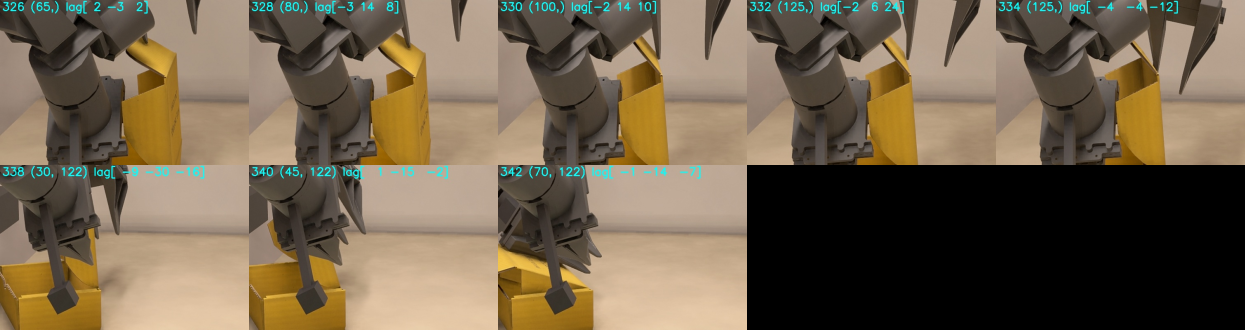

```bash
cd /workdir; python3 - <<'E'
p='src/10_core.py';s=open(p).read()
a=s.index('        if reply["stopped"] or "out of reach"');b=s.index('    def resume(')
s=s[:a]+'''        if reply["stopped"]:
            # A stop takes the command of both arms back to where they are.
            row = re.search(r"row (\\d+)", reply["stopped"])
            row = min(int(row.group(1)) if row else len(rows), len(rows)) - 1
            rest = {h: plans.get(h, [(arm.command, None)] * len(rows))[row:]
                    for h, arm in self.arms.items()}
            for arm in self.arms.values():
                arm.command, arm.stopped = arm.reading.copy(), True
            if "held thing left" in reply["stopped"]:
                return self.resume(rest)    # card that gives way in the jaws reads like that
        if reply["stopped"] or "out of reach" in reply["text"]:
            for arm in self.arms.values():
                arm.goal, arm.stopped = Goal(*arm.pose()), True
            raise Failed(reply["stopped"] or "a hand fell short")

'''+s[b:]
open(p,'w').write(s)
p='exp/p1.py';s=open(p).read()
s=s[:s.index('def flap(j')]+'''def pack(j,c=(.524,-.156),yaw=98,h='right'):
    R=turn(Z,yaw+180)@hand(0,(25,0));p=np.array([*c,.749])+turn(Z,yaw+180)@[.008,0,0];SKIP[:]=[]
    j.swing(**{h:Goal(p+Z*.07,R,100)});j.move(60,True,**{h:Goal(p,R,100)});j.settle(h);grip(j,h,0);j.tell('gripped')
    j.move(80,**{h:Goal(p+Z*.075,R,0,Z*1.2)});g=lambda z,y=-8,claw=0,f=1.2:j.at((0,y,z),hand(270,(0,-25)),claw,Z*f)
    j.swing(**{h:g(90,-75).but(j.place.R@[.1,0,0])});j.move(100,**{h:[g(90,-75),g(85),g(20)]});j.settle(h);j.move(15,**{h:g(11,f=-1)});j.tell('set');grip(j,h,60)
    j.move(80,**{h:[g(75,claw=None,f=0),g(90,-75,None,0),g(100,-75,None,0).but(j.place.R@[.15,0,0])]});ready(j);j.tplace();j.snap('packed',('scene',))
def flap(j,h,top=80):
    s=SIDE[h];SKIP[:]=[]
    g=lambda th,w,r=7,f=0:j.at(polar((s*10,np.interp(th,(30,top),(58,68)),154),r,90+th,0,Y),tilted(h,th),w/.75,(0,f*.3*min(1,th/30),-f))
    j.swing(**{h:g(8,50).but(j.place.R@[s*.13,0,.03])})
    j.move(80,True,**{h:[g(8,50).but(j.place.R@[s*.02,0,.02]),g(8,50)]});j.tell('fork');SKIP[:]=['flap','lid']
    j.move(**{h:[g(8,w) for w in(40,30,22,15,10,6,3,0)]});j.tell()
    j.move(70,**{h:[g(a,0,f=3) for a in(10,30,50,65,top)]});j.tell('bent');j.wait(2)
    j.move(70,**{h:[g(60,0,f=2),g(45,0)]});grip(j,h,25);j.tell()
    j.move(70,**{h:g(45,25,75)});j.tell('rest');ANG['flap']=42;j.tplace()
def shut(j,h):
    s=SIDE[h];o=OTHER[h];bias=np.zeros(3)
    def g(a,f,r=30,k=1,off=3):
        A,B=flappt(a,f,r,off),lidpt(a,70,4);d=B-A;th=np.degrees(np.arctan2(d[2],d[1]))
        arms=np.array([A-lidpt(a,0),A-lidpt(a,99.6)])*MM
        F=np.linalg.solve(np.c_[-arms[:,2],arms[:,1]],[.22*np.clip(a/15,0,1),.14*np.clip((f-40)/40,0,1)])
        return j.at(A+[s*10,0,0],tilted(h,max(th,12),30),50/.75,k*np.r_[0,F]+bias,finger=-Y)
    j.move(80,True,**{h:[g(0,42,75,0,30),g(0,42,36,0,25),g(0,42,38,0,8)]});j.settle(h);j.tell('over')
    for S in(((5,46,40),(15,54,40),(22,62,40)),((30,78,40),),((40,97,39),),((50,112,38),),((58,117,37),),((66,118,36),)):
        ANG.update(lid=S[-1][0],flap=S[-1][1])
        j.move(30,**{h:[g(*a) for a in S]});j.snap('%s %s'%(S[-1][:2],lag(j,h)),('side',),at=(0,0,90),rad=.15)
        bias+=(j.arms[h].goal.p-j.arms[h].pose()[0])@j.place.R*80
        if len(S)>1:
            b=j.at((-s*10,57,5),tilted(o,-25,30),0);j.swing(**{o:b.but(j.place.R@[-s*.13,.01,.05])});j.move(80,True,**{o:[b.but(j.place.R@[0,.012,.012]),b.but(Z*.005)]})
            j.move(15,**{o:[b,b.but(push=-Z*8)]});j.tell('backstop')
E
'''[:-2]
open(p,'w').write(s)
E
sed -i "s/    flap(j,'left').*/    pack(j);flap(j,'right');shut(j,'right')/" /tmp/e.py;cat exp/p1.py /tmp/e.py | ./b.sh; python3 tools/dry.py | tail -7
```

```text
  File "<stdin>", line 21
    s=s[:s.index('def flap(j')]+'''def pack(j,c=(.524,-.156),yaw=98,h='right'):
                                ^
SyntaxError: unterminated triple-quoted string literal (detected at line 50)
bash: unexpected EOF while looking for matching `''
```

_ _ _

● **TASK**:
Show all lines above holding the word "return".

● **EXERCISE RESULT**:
                return self.resume(rest)    # card that gives way in the jaws reads like that
        return j.at(A+[s*10,0,0],tilted(h,max(th,12),30),50/.75,k*np.r_[0,F]+bias,finger=-Y)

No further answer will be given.